Authors: Lisa Moore
Yes, I got them.
And you didn’t answer?
Social Services came by, she said. They had questions, David, about was I a fit mother with a drug smuggler hanging around. They interviewed Crystal without my permission. Took her down to the department for the afternoon. Imagine what that was like.
She said she could have lost Crystal to foster care. Had he thought about that? Then she told him she wanted him to leave.
We could have been a family, she said.
He asked her to forgive him.
Are you kidding me, she said. Why did you come here? I’m married now, David. I have a husband. That means something. Not a guy who’s going to take off on me. Not a guy who would abandon. A man, David. A good man who is honest with me.
Do you love him? Yes. Do you love him? Yes. Do you love him? Yes. Do you, Jennifer? Do you love him?
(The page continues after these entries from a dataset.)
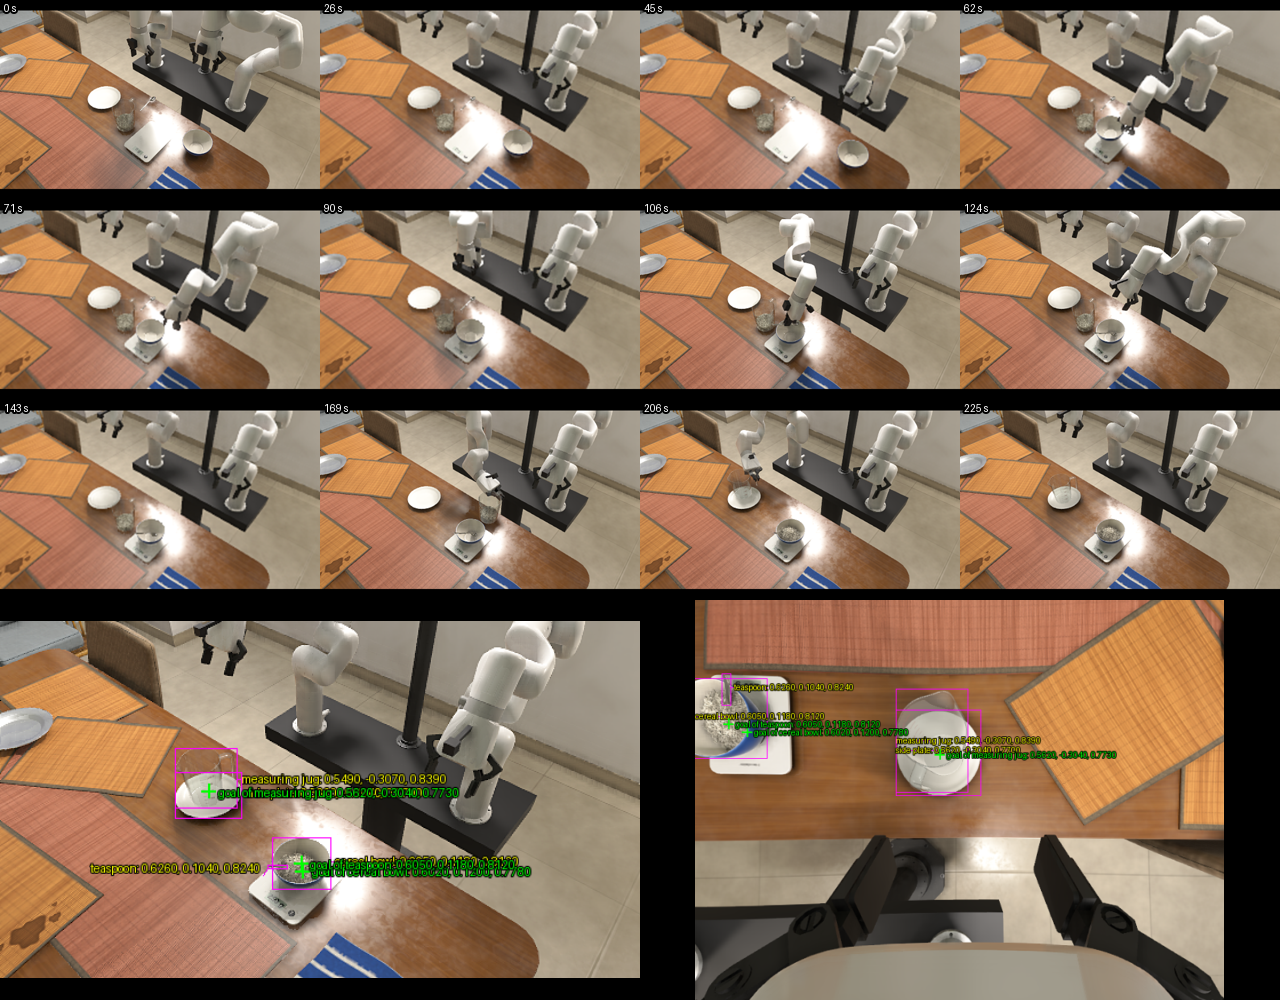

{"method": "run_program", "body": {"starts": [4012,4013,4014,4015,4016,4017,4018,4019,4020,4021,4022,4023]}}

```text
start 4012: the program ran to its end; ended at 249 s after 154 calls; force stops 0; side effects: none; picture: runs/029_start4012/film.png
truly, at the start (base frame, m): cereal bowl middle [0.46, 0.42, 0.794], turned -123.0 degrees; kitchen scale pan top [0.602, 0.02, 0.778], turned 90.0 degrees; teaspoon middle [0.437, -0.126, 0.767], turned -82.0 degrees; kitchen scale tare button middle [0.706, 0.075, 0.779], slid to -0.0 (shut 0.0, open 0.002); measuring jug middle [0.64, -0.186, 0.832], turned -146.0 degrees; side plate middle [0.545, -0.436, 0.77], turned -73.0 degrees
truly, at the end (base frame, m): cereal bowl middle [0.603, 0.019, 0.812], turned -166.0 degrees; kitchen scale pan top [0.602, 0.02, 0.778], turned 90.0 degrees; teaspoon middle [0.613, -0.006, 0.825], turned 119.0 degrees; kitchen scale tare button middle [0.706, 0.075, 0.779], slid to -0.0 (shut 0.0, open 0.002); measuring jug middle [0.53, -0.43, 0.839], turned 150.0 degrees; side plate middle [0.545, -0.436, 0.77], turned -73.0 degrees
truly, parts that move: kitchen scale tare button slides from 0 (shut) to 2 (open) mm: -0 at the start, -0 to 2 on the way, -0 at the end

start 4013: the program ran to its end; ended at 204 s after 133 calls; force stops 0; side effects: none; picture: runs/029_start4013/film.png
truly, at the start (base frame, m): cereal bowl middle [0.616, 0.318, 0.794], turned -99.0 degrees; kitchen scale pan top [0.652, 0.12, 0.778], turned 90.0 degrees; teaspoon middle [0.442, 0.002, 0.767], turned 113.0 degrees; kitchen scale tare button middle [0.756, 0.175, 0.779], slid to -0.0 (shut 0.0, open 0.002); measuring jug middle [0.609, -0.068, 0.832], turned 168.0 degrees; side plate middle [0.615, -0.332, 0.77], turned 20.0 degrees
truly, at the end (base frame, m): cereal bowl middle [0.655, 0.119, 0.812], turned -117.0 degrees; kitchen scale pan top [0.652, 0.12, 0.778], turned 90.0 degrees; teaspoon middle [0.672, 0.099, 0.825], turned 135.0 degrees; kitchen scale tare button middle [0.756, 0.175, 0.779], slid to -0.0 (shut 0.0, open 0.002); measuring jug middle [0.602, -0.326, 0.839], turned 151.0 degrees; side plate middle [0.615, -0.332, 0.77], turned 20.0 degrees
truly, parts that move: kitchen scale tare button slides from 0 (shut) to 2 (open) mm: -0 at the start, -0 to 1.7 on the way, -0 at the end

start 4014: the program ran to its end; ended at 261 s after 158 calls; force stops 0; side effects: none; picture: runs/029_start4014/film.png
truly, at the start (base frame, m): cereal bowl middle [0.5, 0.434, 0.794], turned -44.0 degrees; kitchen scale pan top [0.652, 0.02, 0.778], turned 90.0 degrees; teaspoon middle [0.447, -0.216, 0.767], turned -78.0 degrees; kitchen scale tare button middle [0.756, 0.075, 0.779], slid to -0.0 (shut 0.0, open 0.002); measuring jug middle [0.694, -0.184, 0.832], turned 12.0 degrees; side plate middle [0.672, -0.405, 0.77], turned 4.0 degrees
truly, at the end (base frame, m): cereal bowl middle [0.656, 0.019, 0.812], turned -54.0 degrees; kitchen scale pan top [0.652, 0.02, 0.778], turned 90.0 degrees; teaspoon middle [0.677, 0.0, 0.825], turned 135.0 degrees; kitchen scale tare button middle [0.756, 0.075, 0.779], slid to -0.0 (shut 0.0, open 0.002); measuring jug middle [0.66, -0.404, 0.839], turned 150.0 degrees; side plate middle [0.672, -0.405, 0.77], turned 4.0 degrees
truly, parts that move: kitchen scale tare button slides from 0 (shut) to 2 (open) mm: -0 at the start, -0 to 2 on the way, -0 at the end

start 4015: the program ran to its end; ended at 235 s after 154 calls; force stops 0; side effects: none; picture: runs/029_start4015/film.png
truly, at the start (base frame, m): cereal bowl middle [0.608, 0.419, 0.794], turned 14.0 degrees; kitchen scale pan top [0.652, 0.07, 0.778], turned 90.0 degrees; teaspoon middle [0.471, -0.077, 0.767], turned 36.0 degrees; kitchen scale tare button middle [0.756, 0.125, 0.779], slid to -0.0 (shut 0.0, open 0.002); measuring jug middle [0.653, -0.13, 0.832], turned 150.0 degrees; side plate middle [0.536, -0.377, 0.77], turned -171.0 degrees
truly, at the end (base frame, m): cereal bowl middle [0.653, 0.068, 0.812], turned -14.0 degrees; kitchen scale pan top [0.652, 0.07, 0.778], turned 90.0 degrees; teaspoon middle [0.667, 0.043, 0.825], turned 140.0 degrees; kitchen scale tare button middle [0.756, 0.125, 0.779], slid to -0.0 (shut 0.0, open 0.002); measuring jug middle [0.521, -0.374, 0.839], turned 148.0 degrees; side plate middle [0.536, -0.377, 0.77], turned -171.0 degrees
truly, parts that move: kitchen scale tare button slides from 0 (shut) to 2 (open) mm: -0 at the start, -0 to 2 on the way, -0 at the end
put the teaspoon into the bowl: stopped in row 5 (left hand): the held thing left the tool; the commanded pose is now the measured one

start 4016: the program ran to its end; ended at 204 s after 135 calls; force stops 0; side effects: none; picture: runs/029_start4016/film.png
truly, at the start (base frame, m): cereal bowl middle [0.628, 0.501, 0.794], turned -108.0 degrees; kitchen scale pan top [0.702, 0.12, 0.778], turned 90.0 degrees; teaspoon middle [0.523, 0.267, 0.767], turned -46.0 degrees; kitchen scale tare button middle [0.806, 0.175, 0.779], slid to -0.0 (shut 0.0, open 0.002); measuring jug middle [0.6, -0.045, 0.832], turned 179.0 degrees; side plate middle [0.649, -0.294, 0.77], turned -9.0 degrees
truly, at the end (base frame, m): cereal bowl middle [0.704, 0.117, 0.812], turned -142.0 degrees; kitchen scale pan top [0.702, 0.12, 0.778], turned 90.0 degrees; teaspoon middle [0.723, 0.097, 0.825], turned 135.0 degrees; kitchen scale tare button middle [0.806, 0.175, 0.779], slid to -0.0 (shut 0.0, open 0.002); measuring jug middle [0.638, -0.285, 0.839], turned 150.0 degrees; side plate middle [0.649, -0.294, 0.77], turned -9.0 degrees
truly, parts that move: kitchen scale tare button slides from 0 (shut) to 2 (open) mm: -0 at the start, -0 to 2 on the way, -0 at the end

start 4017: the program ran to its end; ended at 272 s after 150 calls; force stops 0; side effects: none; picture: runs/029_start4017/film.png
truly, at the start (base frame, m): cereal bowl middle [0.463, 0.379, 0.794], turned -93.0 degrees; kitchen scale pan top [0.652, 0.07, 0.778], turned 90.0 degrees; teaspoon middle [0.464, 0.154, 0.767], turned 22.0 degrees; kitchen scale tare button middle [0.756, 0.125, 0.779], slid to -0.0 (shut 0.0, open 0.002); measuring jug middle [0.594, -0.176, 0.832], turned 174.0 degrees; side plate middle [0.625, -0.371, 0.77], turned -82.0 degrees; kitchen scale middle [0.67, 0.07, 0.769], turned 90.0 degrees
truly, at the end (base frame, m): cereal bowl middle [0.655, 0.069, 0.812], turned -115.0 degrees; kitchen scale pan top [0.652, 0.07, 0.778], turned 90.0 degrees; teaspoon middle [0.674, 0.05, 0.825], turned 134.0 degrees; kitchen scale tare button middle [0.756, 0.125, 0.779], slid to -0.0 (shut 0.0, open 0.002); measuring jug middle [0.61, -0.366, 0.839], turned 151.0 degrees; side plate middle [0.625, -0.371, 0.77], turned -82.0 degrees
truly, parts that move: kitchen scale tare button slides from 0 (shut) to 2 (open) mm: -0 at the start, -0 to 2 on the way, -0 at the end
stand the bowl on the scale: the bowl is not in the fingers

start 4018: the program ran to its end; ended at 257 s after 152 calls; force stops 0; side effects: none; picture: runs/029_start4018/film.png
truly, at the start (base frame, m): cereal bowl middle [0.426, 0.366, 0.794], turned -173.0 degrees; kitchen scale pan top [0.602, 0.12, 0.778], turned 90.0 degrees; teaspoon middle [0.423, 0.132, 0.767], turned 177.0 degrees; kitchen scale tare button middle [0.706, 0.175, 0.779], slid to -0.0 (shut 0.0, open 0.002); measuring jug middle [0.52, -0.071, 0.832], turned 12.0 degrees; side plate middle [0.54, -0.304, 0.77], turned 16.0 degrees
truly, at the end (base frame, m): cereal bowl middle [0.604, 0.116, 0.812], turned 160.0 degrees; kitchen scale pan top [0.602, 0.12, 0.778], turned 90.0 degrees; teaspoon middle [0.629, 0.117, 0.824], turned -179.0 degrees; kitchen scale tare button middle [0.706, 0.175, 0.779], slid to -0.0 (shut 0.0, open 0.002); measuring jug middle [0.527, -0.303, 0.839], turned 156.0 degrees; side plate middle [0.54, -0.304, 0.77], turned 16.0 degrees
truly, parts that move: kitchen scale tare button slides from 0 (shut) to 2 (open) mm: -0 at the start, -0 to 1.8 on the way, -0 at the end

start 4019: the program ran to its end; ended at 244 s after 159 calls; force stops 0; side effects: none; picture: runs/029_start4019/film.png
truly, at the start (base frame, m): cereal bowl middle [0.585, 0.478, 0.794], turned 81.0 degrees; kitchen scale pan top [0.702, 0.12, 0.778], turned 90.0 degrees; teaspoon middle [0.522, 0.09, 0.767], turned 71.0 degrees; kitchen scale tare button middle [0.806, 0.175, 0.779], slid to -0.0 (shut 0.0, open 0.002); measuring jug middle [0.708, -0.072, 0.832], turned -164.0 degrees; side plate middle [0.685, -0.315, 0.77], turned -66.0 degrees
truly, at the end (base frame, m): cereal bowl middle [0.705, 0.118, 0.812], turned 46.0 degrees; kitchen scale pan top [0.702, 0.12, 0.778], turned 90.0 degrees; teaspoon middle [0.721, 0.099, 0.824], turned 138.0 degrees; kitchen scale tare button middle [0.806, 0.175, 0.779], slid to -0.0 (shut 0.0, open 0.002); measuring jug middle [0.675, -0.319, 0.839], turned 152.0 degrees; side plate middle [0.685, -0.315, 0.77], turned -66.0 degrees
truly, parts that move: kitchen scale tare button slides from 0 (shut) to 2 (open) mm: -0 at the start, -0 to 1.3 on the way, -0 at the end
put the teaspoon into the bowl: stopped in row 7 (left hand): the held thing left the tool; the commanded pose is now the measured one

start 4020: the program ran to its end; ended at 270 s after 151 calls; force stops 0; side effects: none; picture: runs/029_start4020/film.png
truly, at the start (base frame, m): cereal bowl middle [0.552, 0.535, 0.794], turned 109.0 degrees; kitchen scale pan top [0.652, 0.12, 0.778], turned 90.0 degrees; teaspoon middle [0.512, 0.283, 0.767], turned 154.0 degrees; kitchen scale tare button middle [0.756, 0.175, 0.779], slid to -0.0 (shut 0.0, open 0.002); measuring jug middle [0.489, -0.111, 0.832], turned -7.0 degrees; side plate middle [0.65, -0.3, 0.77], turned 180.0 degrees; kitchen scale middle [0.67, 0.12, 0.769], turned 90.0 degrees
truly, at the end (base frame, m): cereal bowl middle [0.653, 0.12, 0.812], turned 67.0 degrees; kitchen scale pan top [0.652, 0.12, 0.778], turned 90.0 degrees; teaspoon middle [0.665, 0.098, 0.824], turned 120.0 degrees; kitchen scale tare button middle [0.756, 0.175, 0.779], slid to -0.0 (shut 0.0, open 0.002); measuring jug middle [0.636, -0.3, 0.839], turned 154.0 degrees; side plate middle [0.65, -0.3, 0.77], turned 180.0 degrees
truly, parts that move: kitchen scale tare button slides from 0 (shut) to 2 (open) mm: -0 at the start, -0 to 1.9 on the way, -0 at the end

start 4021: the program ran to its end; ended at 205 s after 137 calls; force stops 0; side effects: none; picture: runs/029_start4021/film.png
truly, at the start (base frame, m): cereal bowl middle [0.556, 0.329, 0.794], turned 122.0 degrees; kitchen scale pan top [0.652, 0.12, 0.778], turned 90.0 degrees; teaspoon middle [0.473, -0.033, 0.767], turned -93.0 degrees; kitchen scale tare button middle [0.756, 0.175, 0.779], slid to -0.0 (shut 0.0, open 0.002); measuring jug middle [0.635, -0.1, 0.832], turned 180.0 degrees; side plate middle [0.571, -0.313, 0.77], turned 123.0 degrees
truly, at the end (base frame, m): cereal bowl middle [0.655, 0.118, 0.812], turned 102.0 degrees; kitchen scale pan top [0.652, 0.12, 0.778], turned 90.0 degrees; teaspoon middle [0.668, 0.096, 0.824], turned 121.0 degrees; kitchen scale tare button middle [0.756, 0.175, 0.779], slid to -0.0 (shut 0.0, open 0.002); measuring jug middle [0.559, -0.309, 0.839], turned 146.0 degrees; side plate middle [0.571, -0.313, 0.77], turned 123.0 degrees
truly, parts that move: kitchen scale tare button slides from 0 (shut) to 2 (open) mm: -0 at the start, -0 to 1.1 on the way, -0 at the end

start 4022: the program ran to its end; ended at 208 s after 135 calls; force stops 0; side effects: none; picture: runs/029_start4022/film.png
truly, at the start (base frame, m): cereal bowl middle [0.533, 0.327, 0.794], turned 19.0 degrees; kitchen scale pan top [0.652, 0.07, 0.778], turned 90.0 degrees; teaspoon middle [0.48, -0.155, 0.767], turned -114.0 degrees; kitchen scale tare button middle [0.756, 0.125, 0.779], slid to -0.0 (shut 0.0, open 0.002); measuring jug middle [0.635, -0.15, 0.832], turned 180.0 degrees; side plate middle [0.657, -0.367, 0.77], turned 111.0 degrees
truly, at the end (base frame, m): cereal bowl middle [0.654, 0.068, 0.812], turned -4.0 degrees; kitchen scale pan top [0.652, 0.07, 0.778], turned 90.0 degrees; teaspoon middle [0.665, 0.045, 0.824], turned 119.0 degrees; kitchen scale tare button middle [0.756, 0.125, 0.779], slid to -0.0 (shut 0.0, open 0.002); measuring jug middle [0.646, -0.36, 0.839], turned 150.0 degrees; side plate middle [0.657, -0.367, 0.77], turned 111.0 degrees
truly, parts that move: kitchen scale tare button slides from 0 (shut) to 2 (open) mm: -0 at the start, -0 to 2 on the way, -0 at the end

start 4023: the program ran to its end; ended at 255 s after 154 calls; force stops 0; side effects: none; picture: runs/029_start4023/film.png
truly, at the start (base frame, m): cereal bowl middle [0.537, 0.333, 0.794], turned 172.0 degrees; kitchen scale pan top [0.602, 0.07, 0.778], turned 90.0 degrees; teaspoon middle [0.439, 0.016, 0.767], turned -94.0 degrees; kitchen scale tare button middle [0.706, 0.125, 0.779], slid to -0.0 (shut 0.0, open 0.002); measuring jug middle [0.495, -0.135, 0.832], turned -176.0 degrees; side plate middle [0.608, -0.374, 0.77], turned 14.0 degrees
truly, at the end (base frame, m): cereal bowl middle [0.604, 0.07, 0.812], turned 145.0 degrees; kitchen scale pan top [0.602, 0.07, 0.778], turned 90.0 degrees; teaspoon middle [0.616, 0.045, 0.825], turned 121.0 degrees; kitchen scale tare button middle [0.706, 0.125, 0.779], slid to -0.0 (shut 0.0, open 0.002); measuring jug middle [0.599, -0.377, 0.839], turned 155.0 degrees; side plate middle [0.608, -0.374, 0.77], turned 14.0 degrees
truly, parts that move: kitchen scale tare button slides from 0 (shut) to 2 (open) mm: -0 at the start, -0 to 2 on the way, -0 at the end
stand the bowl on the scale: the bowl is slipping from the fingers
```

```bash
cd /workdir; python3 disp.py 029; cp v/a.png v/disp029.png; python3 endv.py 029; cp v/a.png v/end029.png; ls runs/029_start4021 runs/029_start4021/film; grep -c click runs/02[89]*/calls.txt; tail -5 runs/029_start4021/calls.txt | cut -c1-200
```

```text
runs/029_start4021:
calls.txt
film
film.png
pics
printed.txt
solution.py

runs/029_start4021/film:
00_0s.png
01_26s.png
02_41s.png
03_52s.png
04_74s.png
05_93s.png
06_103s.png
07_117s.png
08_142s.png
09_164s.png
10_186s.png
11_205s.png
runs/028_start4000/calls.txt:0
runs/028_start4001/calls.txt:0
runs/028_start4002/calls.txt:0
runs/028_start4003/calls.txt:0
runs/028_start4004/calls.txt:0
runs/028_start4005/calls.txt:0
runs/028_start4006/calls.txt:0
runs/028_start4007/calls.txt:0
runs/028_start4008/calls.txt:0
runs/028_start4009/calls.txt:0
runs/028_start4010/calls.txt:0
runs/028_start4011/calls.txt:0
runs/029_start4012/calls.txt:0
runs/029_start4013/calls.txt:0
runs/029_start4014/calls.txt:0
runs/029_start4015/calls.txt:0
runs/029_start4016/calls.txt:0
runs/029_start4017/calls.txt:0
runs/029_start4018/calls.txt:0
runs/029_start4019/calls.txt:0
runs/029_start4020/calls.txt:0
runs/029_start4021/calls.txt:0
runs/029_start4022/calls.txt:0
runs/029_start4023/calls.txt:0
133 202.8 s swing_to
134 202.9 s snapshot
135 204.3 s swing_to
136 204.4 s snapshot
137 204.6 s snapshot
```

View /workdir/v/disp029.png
I don’t love him, no.
We are meant to be together, Jennifer, Slaney said. You know it. She spoke slowly then, almost stuttering. A quiet, deliberate tone that didn’t belong to her.
If you walk away from this, David, I will pack a bag. We can leave. I mean it. Tell me you’ll walk away from that racket and I’ll go with you right now. No looking back. Crystal and I will take a few things and get the hell out of here. If you walk away from it. Do you hear me? Say the word. David, just say the word. We’ll come with you right now. Start a new life together.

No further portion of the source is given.